The Falcon Dam supplies water to two different hydroelectric power plants, one on the Mexican side and another on the U.S. side. Each power plant contains three 10.5 MW Francis turbine generators for a combined total of 63 MW. Each power plant also receives water from the reservoir via four 13 ft diameter penstocks. The two extra penstocks are for an additional generator if needed.

The Falcon Dam created the Falcon International Reservoir that has a volume of 2645646 acre.ft and a surface area of 87400 acre.

==Border crossing==

The Falcon Dam Port of Entry is a port of entry at the Falcon Dam to the United States on the Mexican border.

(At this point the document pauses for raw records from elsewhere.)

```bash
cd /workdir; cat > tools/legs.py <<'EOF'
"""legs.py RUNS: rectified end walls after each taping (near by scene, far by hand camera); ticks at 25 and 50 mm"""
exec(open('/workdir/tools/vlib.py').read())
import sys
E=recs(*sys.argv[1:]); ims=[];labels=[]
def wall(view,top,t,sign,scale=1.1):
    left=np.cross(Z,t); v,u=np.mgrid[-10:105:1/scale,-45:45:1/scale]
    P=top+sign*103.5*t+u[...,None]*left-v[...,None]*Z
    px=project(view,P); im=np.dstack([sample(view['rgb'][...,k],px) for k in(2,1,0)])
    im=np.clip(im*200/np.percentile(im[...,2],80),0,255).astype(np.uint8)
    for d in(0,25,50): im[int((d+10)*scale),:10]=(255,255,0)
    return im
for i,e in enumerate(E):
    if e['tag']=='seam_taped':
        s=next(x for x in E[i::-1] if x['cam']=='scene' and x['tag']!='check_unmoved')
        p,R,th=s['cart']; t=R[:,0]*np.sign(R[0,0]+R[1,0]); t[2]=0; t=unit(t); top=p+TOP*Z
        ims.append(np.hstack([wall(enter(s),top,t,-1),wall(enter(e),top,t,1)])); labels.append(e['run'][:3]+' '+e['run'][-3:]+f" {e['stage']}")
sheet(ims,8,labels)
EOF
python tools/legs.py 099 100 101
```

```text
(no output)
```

It is essentially a replacement for the former Zapata Port of Entry, which was situated at a bridge in the town of Zapata, Texas. When the dam was completed, the town was moved to higher ground, and the Zapata Bridge now lies at the bottom of Falcon Lake.

==2010 Plot==
In June 2010, U.S. authorities revealed that the Los Zetas drug cartel had planned to destroy the Falcon Dam to terrorize the rival Gulf Cartel, which smuggles drugs in the area. Small amounts of dynamite discovered near the dam and a copy of a warning helped alert authorities. A larger U.S. and Mexican security presence in the area may have thwarted the attack that Los Zetas had reportedly warned civilians about on the Mexican side of the border.